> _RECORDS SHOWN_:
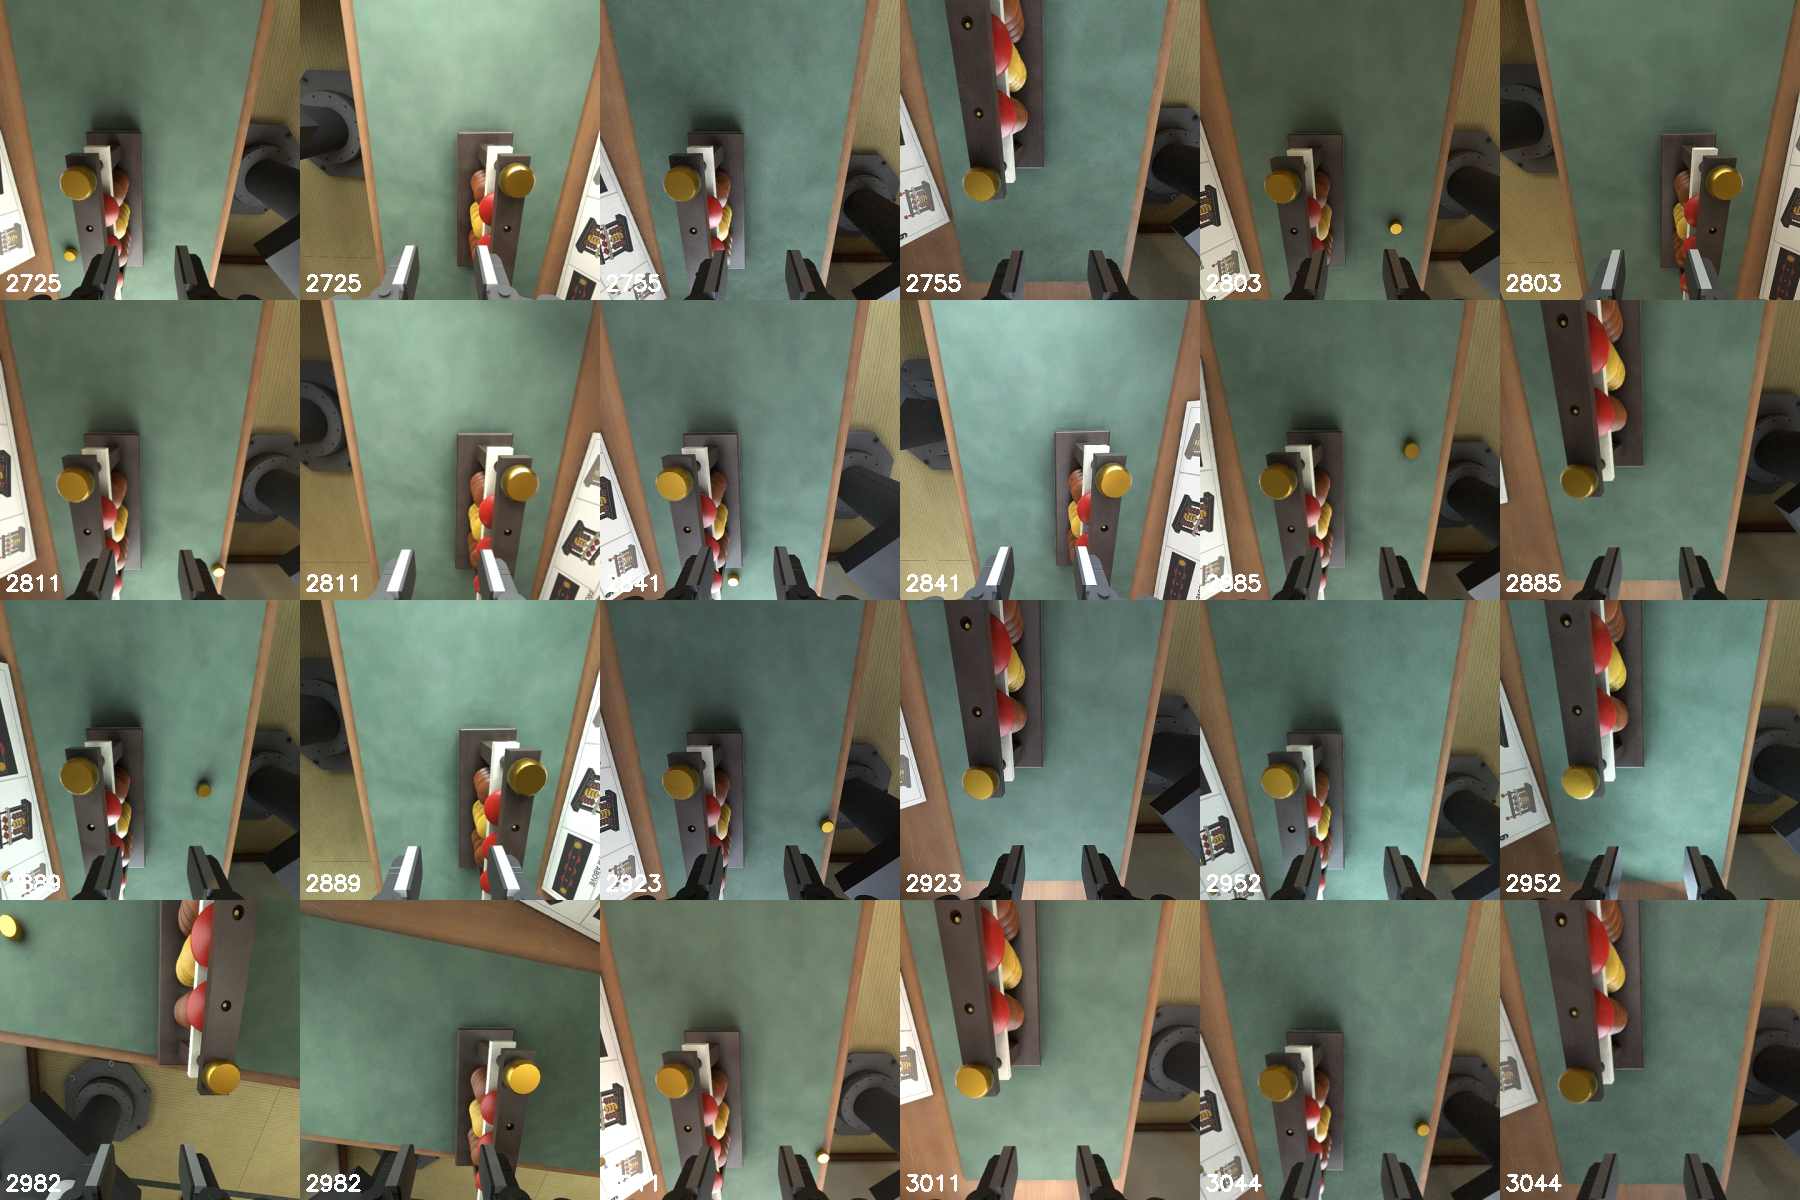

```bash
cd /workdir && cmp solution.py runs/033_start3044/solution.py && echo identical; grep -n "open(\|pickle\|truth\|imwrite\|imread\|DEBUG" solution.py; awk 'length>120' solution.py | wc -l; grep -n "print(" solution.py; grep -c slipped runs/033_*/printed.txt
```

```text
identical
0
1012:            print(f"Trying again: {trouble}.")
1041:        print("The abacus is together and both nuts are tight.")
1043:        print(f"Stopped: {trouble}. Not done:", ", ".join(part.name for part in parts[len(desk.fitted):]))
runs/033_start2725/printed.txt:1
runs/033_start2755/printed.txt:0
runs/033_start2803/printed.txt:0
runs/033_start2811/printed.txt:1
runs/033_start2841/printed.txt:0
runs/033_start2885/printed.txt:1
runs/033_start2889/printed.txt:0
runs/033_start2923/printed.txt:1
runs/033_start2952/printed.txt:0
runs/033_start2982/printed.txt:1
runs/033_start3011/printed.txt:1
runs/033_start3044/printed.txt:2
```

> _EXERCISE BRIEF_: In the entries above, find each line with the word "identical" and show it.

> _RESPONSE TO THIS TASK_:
cd /workdir && cmp solution.py runs/033_start3044/solution.py && echo identical; grep -n "open(\|pickle\|truth\|imwrite\|imread\|DEBUG" solution.py; awk 'length>120' solution.py | wc -l; grep -n "print(" solution.py; grep -c slipped runs/033_*/printed.txt
identical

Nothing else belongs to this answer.